The cytokine analysis was only conducted for cohort 2 since this has already been reported for cohort 1 in a previous work by our group [22]. The second group was analyzed using a MERCK Milliplex® Immunology Multiplex Assay (Merck Millipore #HCYTA-60 K-38C) according to the manufacturer’ s instructions. We analyzed EDTA buffered blood plasma samples taken at both baseline and after seven days.

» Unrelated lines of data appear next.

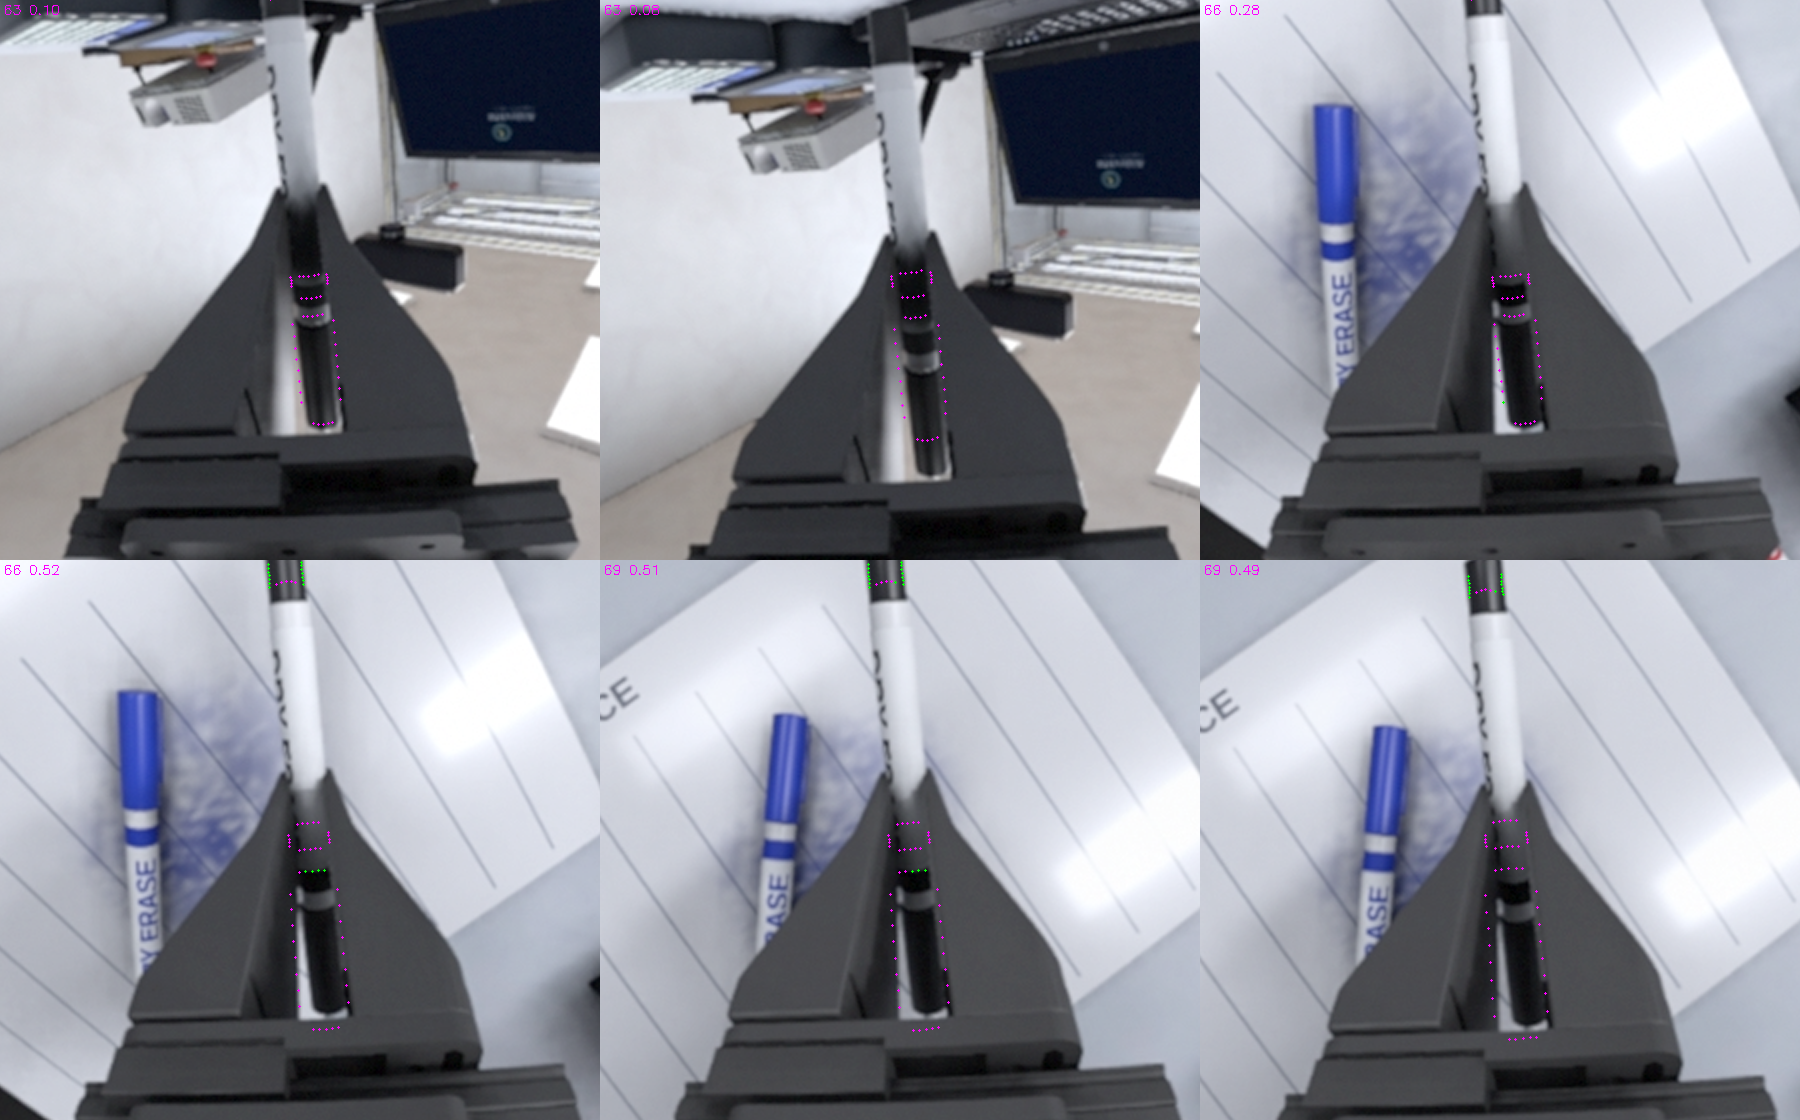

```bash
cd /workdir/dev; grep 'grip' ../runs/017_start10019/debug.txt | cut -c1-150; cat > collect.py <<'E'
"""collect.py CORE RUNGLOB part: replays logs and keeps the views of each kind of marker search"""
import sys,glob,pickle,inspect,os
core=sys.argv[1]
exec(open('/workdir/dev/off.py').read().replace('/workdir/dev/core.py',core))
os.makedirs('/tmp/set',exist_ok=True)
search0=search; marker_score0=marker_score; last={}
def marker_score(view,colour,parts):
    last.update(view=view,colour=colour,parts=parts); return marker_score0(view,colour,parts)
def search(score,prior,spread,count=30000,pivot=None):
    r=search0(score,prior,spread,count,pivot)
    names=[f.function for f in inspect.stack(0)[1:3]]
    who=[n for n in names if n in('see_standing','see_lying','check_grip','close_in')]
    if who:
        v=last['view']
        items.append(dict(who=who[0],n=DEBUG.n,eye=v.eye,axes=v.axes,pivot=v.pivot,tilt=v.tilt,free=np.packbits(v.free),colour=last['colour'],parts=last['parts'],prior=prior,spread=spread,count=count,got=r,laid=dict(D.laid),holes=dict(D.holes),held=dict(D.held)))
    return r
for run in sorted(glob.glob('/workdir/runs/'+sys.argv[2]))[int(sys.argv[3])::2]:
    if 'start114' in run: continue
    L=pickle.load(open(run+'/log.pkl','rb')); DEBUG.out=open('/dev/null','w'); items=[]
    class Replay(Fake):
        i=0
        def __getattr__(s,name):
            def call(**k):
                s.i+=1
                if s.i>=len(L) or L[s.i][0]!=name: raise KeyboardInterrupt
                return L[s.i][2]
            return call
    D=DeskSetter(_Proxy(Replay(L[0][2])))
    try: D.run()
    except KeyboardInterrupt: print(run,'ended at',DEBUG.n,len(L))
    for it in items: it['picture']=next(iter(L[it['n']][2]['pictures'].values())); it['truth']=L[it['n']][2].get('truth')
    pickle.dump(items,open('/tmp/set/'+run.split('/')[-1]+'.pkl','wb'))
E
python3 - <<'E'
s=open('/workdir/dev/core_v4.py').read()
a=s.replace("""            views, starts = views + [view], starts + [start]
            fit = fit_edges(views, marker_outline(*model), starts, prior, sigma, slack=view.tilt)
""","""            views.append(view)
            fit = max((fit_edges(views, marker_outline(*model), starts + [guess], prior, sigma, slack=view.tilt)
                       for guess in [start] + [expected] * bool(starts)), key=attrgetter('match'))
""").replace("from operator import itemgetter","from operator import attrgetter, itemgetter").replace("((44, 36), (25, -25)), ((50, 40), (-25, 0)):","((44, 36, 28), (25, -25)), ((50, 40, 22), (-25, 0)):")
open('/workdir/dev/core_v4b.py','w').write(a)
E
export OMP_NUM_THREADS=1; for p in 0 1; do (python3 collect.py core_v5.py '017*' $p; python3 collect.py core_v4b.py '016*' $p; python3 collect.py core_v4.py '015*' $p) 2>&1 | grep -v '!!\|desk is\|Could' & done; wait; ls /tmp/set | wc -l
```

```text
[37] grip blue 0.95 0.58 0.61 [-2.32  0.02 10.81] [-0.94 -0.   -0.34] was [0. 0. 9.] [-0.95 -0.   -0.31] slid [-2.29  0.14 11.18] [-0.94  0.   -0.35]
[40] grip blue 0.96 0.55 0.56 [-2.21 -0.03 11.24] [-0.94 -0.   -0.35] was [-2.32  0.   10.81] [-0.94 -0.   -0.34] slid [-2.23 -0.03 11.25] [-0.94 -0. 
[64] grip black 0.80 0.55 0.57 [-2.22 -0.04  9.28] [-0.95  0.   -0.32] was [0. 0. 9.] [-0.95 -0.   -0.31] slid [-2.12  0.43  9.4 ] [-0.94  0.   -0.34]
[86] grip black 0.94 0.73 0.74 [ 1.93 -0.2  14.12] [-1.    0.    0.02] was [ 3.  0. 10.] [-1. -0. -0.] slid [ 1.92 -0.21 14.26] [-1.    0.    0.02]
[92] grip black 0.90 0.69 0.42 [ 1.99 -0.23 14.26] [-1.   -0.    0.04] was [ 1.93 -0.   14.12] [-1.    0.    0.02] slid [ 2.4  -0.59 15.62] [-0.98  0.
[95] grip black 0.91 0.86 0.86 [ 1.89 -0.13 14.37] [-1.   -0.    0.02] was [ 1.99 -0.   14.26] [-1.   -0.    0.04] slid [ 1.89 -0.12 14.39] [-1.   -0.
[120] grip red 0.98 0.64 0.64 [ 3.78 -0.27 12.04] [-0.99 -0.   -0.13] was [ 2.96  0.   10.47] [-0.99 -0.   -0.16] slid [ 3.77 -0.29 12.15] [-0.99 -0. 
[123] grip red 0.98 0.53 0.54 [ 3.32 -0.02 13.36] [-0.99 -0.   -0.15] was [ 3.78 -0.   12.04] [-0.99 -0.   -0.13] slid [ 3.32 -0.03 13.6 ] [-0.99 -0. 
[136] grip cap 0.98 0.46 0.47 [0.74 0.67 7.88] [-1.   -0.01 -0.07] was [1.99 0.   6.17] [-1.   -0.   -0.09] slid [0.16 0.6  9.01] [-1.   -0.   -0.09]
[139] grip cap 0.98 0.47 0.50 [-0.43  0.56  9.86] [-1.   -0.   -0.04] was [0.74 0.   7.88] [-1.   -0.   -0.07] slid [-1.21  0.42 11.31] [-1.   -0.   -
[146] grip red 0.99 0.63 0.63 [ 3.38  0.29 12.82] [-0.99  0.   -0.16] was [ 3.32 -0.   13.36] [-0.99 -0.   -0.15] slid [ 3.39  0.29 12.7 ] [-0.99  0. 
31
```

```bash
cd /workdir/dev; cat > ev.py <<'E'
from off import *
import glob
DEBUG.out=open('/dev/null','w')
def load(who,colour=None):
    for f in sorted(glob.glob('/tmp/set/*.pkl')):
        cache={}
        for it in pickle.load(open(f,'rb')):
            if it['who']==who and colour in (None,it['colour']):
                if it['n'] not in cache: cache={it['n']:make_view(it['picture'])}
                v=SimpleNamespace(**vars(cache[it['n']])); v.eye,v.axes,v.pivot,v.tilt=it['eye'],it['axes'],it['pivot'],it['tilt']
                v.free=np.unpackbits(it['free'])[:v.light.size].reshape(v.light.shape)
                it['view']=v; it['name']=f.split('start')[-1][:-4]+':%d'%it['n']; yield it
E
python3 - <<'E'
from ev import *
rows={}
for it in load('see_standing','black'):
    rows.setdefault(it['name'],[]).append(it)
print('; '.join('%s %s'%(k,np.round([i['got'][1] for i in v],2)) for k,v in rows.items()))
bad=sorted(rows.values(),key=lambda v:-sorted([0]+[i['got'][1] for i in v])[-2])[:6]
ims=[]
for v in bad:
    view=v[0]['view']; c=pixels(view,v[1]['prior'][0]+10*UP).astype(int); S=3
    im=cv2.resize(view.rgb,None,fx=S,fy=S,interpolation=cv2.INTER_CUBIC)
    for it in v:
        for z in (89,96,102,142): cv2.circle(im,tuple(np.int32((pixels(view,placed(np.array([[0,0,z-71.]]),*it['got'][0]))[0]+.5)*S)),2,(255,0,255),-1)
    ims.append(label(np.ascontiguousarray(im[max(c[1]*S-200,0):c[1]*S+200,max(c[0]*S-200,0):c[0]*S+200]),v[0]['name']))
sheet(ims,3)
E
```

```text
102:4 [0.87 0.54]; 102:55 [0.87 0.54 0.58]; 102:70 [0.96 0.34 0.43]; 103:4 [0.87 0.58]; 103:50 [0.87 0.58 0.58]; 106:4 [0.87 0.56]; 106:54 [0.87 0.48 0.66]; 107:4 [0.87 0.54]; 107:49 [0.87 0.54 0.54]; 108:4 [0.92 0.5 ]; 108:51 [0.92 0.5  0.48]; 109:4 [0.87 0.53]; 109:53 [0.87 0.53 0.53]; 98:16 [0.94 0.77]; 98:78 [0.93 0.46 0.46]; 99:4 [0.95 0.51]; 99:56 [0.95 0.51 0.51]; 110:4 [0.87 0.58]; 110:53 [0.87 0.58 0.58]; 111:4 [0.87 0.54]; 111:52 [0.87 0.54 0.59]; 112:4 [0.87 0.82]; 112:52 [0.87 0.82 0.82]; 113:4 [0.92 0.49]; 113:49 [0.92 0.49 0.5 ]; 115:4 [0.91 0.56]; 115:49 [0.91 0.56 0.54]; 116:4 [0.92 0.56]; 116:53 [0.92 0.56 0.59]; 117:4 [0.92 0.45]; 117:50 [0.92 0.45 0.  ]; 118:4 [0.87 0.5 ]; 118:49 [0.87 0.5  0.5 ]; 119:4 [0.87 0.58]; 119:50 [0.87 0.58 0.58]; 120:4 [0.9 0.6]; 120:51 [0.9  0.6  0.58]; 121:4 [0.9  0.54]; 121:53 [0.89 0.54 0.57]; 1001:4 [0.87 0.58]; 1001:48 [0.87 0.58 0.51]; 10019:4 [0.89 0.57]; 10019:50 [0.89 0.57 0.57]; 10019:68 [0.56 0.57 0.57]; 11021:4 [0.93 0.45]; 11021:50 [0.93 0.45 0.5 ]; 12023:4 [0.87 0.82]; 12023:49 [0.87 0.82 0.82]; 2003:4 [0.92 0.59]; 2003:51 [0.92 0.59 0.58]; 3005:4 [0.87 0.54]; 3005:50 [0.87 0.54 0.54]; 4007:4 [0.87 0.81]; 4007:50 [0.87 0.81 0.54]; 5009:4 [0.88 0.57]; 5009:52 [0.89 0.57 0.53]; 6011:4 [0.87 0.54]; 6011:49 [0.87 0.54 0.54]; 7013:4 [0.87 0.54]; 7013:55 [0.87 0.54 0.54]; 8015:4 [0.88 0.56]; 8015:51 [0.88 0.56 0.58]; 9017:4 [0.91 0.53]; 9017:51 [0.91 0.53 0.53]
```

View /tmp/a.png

Statistical analyses were conducted using IBM SPSS Statistics Version 28 and 29. The correlation between thrombus composition and NET markers in blood was evaluated using the Spearman rank test. The same test was used to identify correlations between the various NET markers and cytokines. To evaluate potential differences in blood markers due to different approaches of sample collection (i.e., venous vs. arterial puncture), in both cohorts’ blood markers were compared using the Mann–Whitney-U-test. An evaluation of the NET markers and the clinical parameters and outcomes was conducted using Mann–Whitney-U-test and Kruskal–Wallis-H-test for continuous data. For categorical data the Chi square test or Fisher’s exact test were used, as appropriate. Binary logistic regression analysis was performed on the association of MPO-histone complexes and mTICI score adjusting for intravenous thrombolysis and stroke etiology. These confounders were identified by testing for significant differences between outcome groups using the above-mentioned statistical tests and were also theoretically reasoned confounders in the causal path between exposure and outcome.